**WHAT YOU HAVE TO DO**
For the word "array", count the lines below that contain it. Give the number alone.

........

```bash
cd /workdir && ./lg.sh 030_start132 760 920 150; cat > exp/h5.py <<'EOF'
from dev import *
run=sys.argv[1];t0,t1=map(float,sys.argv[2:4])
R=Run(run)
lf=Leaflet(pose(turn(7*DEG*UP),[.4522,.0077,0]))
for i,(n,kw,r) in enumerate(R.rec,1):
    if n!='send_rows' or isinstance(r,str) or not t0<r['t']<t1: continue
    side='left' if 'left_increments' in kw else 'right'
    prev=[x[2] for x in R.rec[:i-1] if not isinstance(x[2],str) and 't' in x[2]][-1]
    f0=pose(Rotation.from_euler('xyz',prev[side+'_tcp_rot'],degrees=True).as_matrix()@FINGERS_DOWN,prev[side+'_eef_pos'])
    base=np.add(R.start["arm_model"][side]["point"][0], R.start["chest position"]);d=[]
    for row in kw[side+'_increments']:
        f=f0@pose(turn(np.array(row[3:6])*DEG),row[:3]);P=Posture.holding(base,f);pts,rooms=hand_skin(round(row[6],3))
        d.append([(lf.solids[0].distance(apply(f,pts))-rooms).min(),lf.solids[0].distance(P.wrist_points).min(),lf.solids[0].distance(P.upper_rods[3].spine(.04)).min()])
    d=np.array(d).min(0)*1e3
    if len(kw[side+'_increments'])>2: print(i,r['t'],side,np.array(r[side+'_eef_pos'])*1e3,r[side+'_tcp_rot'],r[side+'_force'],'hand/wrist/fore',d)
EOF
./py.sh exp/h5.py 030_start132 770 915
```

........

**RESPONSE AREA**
3